Jonathan Martin, an evangelical pastor and author, claims he was removed from Liberty University on Monday night following a pop concert and threatened with arrest should he return to campus.
A citation signed at 10:05 p.m. by an LU officer, images of which later were posted on social media by Martin, show he was removed by request but does not make clear who requested his removal from campus.
Martin recently caught the attention of Liberty students — and seemingly campus officials — when he spoke against LU President Jerry Falwell Jr.’s support for President Donald Trump’s administration.
Martin criticized Falwell on Twitter after Falwell gave an interview to Breitbart, a conservative news organization commanded by Steve Bannon, a former White House adviser who resigned in August.
In the interview, Falwell said voters need to oust “fake Republicans” in order to allow the Trump administration to be successful and endorsed Roy Moore, an Alabama Senate candidate. Two articles ran online last week.
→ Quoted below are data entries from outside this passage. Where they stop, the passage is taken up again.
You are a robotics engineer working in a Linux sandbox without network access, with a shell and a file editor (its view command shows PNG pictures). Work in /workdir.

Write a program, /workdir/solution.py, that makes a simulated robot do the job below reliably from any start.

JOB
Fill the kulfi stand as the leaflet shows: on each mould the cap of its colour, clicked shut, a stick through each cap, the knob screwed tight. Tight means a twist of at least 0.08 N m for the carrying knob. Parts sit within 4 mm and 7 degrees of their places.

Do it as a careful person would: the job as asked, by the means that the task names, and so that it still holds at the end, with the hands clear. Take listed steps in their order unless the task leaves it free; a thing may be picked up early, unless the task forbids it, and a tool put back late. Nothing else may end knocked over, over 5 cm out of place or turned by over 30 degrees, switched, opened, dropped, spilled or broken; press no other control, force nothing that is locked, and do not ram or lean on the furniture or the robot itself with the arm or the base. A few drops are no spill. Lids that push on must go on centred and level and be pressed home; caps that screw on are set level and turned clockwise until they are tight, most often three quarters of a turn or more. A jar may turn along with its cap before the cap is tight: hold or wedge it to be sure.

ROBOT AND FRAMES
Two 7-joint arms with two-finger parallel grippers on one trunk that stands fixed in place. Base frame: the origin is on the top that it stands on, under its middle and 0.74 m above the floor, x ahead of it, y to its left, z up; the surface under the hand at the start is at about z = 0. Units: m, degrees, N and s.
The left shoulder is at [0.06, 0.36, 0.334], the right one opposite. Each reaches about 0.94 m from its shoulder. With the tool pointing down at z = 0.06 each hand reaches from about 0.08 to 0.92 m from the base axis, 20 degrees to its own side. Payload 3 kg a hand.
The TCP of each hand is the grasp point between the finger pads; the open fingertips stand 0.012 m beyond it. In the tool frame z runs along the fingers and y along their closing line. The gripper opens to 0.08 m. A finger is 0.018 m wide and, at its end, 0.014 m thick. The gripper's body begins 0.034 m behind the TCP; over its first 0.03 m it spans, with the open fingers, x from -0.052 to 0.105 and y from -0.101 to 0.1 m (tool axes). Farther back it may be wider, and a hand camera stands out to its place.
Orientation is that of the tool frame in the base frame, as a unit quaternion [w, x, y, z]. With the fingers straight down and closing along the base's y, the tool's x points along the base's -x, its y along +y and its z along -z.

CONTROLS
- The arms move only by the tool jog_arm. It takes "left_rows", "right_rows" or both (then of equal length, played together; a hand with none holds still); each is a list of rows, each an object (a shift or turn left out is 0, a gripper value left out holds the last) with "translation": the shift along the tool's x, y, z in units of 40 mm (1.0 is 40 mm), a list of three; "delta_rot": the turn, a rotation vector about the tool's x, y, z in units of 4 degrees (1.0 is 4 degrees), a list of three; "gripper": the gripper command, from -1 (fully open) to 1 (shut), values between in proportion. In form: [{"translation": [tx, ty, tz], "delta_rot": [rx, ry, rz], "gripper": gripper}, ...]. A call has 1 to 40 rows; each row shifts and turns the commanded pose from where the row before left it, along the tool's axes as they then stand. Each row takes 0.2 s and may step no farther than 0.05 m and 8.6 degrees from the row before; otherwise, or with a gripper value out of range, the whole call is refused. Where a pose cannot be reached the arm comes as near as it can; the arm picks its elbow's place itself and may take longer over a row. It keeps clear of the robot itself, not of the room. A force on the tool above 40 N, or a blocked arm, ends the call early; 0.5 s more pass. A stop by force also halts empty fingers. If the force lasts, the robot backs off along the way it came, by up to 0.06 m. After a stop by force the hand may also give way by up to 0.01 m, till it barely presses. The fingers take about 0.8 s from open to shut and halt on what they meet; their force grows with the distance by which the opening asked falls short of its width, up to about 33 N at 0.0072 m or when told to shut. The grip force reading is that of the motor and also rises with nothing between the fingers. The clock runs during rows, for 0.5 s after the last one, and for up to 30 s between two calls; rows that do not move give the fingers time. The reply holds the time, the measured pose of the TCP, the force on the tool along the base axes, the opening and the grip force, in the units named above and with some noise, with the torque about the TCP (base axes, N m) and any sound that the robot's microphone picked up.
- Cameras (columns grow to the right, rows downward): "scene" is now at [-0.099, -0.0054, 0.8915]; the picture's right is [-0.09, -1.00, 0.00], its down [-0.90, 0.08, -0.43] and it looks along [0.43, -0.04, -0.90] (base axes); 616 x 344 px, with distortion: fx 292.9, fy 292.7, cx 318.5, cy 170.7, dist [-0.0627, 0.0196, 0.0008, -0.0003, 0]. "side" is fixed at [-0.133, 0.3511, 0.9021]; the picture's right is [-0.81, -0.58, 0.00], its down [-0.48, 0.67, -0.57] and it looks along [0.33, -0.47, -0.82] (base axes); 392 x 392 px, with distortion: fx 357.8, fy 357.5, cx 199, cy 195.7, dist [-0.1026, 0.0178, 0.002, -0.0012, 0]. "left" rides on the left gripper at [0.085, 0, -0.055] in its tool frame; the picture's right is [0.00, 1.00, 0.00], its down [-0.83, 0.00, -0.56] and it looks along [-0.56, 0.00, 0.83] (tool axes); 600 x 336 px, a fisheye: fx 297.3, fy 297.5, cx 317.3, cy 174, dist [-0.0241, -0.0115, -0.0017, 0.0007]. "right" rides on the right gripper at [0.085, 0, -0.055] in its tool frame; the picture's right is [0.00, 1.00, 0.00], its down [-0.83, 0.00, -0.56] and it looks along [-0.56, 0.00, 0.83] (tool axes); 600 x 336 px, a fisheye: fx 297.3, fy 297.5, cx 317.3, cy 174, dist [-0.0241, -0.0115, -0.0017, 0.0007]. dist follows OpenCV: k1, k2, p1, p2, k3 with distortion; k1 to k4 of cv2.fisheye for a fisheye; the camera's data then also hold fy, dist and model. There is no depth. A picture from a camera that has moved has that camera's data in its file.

Bannon and Trump have backed Moore in the upcoming election in Alabama, and Falwell has been a longtime Trump ally, first endorsing him in January 2016 as a GOP presidential candidate.
Martin took to Twitter on Friday, calling for a protest at Liberty and criticizing Falwell and Bannon.
“Let’s be clear: Steve Bannon is a brazen white supremacist & the high priest of a false religion. He blasphemes the Holy Spirit,” Martin wrote in a series of tweets critical of Falwell and Bannon.
Martin attended the JOHHNYSWIM concert in Liberty’s Music and Worship Center on Monday. On Tuesday, Martin said he was removed by the Liberty University Police Department while visiting band members backstage after the concert at its invitation, had his photograph taken and was threatened with arrest if he returned to LU’s campus.
In a phone interview, Falwell cited security concerns as the reason for Martin’s removal.
Falwell said LUPD became aware of future protest plans from Martin’s social media posts and that Ron Sloan, associate vice president for security and public safety, issued the request for removal.
“Our tradition has been to not allow uninvited protests,” Falwell said.
Martin had planned to pray with Liberty students at 7 a.m. in front of the Jerry Falwell Library on Tuesday.
“What does it mean for a college administration to be this afraid of free speech? What precisely is @JerryFalwellJr afraid of?” Martin tweeted early Tuesday morning following Monday’s incident.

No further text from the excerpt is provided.